METHODS OF VARIATIONAL ANALYSIS IN OPTIMIZATION AND CONTROL
Abstract
Variational analysis has been recognized as a rapidly growing
and fruitful area in mathematics concerning mainly the study of optimization and
equilibrium problems, while also applying perturbation ideas and
variational
principles to a broad class of problems and situations that may be not of a
variational nature. It can be viewed as a modern outgrowth of the classical
calculus of variations, optimal control
theory, and mathematical programming
with the focus on perturbation/approximation techniques, sensitivity issues, and
applications. One of the most characteristic features of modern variational
analysis is the intrinsic presence of nonsmoothness, which
naturally enters
not only through initial data of optimization-related problems but largely via
variational principles and perturbation techniques applied to problems with even
smooth data.
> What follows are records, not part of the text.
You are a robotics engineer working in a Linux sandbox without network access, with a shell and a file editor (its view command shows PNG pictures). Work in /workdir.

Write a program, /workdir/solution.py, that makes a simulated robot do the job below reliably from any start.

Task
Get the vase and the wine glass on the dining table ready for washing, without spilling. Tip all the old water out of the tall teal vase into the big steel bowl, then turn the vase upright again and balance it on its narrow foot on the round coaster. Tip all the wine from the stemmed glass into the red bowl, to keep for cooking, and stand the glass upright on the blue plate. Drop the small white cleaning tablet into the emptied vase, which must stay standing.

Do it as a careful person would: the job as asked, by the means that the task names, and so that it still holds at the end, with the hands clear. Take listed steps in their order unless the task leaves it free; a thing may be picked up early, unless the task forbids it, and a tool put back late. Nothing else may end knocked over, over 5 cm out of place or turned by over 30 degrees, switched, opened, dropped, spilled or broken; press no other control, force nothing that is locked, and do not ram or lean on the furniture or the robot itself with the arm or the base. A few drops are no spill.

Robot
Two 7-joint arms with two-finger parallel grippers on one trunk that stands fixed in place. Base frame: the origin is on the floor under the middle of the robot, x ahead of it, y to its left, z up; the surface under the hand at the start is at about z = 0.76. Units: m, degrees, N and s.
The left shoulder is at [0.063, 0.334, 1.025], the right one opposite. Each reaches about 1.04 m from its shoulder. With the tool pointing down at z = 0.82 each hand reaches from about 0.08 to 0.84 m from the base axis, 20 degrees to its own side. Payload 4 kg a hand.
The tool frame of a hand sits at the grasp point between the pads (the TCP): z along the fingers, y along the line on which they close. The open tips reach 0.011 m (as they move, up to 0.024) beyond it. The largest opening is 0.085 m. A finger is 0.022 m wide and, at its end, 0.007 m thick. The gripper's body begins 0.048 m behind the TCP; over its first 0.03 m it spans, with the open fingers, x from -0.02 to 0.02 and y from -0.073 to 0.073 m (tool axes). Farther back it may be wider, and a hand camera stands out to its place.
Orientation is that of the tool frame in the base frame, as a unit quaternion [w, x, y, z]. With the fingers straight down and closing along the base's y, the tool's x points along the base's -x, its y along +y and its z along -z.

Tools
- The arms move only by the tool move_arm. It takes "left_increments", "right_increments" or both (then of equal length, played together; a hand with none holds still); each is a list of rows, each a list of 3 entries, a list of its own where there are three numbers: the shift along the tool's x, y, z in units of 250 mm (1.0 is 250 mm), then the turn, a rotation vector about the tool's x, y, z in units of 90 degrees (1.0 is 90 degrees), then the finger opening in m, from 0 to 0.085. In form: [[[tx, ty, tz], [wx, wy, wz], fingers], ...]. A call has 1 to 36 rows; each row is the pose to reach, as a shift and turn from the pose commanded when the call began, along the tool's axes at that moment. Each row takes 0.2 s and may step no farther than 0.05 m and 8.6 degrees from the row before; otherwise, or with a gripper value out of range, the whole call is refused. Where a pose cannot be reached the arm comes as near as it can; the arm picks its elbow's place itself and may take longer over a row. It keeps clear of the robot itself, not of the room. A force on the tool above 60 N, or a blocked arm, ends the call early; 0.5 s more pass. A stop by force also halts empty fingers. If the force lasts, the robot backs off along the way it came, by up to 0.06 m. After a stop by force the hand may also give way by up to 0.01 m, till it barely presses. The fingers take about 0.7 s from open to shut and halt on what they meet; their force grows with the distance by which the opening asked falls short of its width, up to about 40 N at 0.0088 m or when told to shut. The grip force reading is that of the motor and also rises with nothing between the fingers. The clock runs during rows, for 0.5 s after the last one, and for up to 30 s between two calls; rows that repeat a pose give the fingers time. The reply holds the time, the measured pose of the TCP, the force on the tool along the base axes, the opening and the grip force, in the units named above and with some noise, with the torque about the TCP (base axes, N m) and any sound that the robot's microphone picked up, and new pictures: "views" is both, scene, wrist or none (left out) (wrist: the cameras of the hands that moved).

This requires developing new forms of analysis that involve
generalized differentiation.
In this talk we discuss some new trends and
developments in variational analysis and its applications mostly based on the
author’s recent
2-volume book “Variational Analysis and Generalized
Differentiation, I: Basic Theory, II: Applications,” Springer, 2006.
Applications particularly concern optimization and equilibrium problems,
optimal
control of ODEs and PDEs, mechanics, and economics. The talk does not
require preliminary knowledge on the subject.